Many of the buildings in Shanghai look European because they were built by (well, for, actually) the various European imperialists. Shanghai was their bridgehead into China proper, while Hong Kong and Macau were annexed directly. (Funny story: Hong Kong was annexed at the end of the First Opium War, where Britain forced China to allow it to keep selling drugs to the Chinese population.) Watch Kung Fu Hustle for a beautiful deception of a caricatured Shanghai in the 1940s. According to the most recent Nobel Peace Price laureate, this violent subjugation of China was the best thing that could possibly have happened.
To bring China to greatness, he says, “[It would take] 300 years of colonialism. In 100 years of colonialism, Hong Kong has changed to what we see today. With China being so big, of course it would require 300 years as a colony for it to be able to transform into how Hong Kong is today. I have my doubts as to whether 300 years would be enough.”

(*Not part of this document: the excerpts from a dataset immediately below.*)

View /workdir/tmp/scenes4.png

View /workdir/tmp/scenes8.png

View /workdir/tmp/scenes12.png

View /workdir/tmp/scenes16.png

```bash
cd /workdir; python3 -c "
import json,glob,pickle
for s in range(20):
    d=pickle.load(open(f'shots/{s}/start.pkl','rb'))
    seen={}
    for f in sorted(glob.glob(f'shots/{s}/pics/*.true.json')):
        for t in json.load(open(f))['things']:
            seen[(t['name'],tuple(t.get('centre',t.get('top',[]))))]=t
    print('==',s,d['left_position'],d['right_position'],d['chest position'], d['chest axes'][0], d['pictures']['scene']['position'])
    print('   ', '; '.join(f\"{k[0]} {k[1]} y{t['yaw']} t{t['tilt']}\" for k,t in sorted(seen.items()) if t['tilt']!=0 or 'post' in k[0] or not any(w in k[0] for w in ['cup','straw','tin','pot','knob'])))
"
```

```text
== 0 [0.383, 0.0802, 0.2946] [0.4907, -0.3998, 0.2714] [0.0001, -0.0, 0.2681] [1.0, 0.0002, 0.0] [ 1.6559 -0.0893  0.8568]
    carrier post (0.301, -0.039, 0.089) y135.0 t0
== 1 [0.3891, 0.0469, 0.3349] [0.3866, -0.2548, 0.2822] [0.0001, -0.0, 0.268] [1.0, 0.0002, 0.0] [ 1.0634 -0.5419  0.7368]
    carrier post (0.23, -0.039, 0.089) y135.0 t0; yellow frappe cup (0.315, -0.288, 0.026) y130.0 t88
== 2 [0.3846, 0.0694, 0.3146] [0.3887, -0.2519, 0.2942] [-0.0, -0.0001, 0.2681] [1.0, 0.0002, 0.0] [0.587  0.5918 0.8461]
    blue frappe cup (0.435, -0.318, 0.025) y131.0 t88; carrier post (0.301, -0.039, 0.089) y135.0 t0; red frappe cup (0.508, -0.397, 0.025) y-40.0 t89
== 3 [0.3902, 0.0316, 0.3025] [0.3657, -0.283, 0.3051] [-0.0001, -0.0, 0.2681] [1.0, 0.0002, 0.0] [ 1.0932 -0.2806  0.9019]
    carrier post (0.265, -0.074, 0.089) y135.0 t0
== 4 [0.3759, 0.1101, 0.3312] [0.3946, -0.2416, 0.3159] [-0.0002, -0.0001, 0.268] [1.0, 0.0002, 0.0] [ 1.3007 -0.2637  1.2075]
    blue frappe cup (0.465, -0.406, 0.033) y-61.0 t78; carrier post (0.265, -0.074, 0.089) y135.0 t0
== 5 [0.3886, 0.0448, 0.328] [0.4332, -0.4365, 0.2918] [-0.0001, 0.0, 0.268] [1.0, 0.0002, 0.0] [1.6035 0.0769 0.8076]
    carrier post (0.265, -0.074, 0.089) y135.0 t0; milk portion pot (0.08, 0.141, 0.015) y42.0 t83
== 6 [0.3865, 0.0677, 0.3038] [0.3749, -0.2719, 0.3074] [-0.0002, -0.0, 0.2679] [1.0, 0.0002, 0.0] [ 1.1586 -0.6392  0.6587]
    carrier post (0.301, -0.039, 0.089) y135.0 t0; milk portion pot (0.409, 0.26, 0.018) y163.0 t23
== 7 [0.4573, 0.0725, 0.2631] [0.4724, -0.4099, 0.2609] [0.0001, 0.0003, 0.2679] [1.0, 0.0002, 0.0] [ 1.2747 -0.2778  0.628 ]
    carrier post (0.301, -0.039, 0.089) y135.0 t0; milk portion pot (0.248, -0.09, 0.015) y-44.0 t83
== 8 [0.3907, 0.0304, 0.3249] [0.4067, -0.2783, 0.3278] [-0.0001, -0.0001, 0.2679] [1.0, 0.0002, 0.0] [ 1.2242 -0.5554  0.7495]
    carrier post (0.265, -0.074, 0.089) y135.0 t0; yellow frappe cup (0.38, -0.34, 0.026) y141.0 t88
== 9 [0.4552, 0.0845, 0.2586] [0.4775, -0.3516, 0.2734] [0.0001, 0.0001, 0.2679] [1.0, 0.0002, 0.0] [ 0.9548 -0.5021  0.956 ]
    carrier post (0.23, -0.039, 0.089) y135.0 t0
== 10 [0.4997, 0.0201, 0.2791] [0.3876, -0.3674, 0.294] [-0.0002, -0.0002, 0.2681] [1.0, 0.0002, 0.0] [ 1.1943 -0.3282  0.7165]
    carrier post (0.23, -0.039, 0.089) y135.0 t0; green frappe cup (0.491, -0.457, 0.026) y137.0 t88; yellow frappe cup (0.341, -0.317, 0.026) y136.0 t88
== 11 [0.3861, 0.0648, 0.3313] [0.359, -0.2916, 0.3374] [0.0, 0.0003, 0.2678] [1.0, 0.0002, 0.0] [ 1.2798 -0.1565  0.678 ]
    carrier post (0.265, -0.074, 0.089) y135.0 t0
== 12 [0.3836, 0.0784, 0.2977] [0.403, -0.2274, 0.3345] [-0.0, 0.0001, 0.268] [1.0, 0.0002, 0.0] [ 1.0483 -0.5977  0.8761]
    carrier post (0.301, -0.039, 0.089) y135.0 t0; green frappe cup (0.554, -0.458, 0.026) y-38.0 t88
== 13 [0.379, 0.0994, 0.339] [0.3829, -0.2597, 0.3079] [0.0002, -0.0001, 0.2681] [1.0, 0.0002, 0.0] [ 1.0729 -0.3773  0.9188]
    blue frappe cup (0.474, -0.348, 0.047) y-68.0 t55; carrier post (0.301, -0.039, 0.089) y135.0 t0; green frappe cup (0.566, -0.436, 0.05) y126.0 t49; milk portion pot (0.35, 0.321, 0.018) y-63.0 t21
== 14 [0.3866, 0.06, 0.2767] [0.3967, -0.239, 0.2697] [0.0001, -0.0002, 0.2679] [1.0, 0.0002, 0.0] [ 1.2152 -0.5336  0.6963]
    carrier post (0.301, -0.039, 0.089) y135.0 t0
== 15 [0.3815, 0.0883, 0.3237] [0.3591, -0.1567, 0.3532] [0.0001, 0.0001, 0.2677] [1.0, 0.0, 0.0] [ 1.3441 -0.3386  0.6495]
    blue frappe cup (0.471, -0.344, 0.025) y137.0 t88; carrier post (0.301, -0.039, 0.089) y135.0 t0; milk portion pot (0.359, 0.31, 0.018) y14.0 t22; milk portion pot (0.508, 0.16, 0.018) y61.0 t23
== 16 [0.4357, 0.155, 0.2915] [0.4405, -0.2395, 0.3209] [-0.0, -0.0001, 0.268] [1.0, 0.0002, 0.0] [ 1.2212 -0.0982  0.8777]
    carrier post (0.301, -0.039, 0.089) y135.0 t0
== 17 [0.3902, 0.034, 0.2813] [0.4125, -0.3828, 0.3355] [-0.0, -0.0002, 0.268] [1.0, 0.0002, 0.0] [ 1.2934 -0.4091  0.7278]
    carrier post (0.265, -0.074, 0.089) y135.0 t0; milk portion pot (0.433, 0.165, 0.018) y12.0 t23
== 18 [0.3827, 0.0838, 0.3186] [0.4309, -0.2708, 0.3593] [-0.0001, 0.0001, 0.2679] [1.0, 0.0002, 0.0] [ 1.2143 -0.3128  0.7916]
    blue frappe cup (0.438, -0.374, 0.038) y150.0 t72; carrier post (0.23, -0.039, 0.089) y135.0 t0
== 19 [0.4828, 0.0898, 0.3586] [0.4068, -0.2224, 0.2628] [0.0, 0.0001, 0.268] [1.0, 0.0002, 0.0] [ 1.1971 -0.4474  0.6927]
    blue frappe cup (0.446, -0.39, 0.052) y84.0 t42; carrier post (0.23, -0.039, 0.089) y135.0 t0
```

As for the current political system in China, I’m quite impressed by the Machiavellian brilliance of the current leadership. Students at the most prestigious schools, entrepreneurs and emerging capitalists are being guided into the Communist Party. This way they ensure that the political and economic elites are one and the same, making an attempted counter-revolution much less likely.
And, from what I can gather, most Chinese are actually happy with the current system, and get really defensive when judgemental westerners criticize it. They’re exceptionally proud of what China has achieved since 1949, and rightly so. Despite the setbacks of the Great Leap Forward, life expectancy in China _doubled_ under Mao Zedong’s rule, and China’s GDP has increased by 5500% after Deng Xiaoping’s reforms, bringing the Chinese poverty rate from 53% to 2.5% in a single generation. And they’ve achieved all of this on their own – not at a white man’s gunpoint.
Apart from the totalitarianism, the name and the colour of the Chinese flag, there really isn’t really much left of the old system. They could certainly use some political reforms, but I’m sure they’ll figure that out on their own eventually.
You are a walking encyclopedia Wilhelm. I have to agree though, I it is impressive how China has built itself up without the help of the western world. And the poverty rate dropping so much in one generation is just jaw-dropping.